NZ farmers get a look at the best of Europe

1 Aug 2019
NZ farmers get a look at the best of Europe

POWER FARMING'S biennial farm machinery tour of Northern Europe recently took in the latest technology in cultivation, seeding and grassland machinery.

Group members saw the latest gear distributed by Power Farming and how contractors use it in the regions they visited.

Sales staff from Power Farming took the 82-strong group -­farmers and contractors -- first to Deutz-Fahr country at Lauingen, southern Germany. Here in Europe's most modern trac­tor plant, where SDF builds the series 6, 7 and 9 higher-power models, the tourists saw tractors being made then tried them on a test track.

Day two saw the group head north, stopping to visit Frank Scholz's contracting business near Frankfurt. Scholz explained the challenges of contracting during short seasons and farmland being swallowed up by industrial devel­opment on the outskirts of the city.

Heading north to Kvemeland's Soest seed drill factory, the visitors saw the latest developments including the high speed SX pre­cision planter, the 4ffi U-drill and the DG 12m seed drill that should be a great fit on large Canterbury paddocks.

After traditional hospitality at a farm owned by the president of KV Export, Martin Nordhaus, the group headed west to visit the DSV Seed research station.

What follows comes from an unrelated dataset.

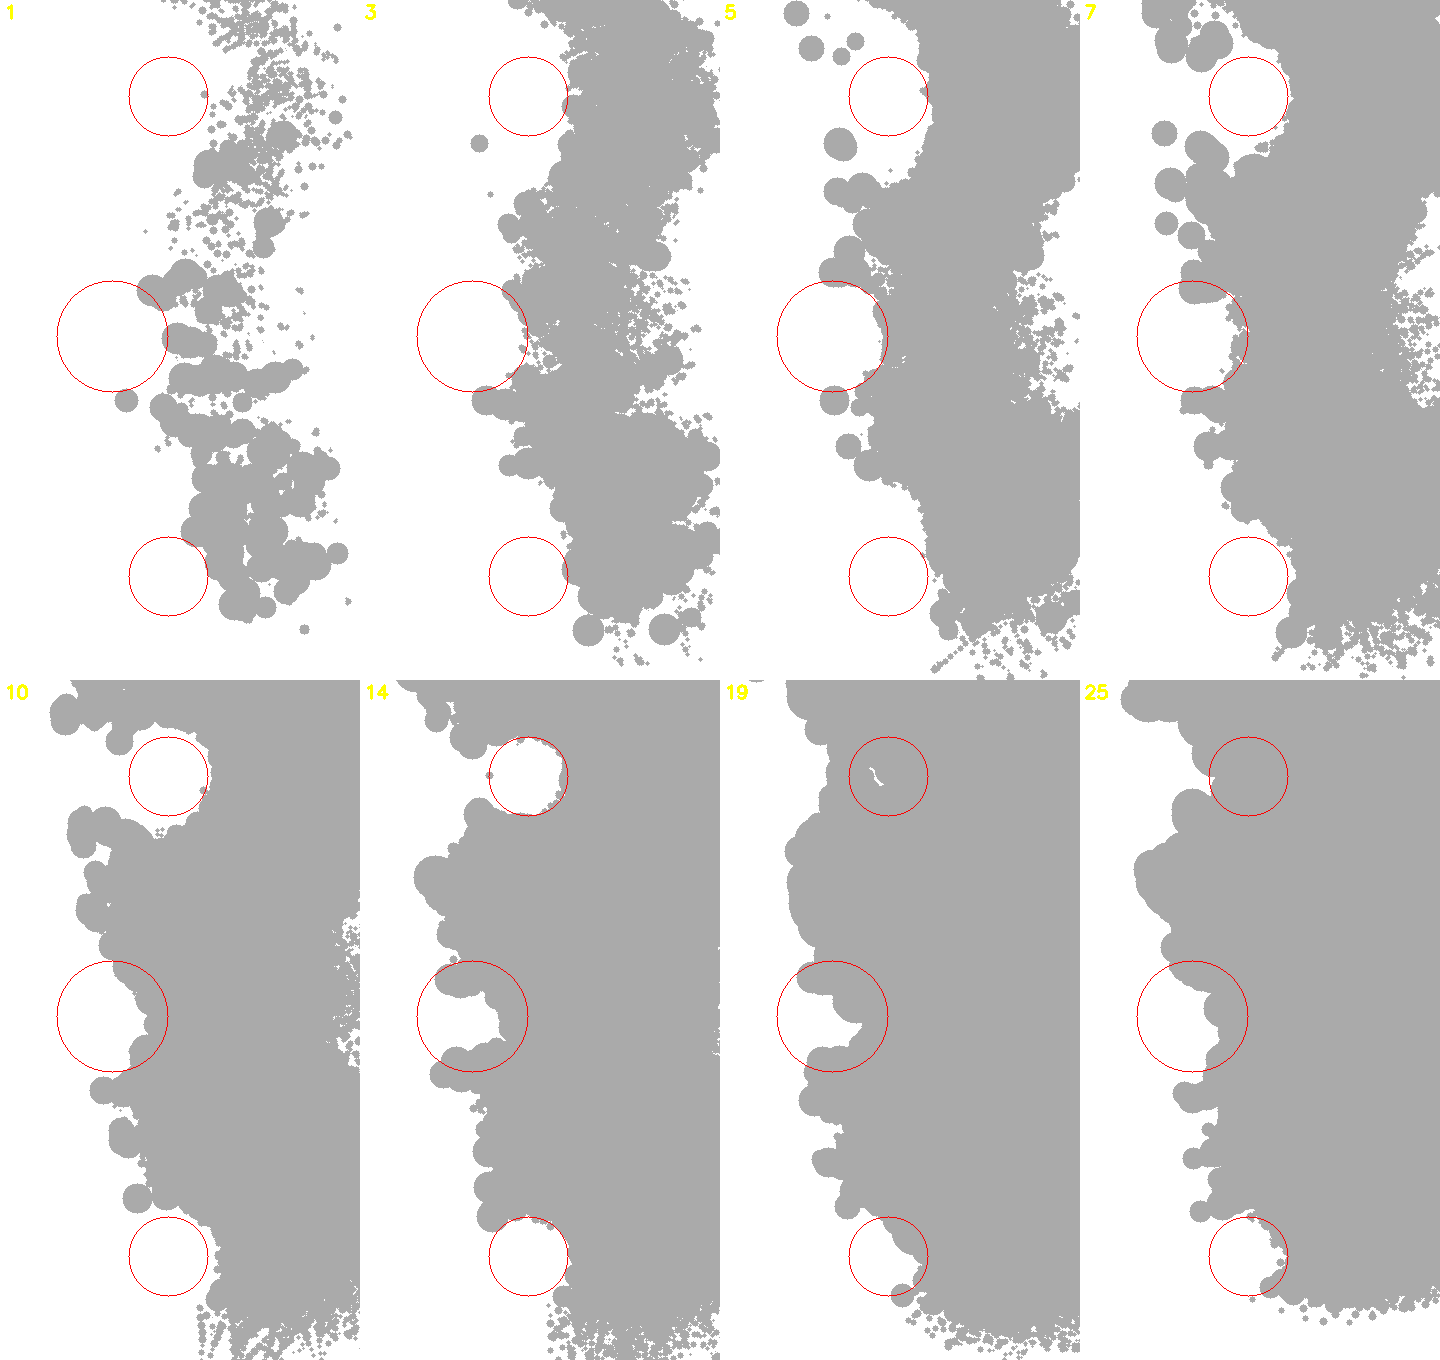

They got an overview of the area from Kai Tegels, of Canterbury, who originally came from Germany and whose father helped set up the research farm.

In Amsterdam, they visited Kverneland's Nieuw Vennep factory, seeing the latest technol­ogy at the home of ISOBUS and experiencing the new range of T series sprayers and high-speed, geo spread fertiliser spreaders.

The next stop was Stavanger, Norway, where the visitors saw the famous plough factory.

Of interest to the farmers and contractors was the carbonis­ing heat treatment of the plough mouldboards. Boards spend up to 12 hours in a kiln to create their legendary hardness and durabil­ity, before they emerge as white­hot lumps of steel that are cut and moulded into the finished prod­uct.

A highlight for many was seeing the original Kverneland forge where the product manager Stein Kverneland's great-grandfa­ther started the business making scythes in 1979.

Grass was next on the menu, with a flight to Denmark and the KV factory in Kerteminde. Once the home of Tarrup, this fac­tory produces all the company's mowers, mower conditioners, rakes, tedders and bale choppers, which the tour group saw in action at a nearby farm.

The last leg of the trip saw them head to Galway in the west of Ireland and Ballinrobe, the home of the now famous McHale brand whose factory has 3ha under cover.

In typical Irish spring rain, the company demonstrated its com­plete range to the Kiwis, even producing bales weighing 1200kg, a testament to these machines' ability to do the job done in any conditions.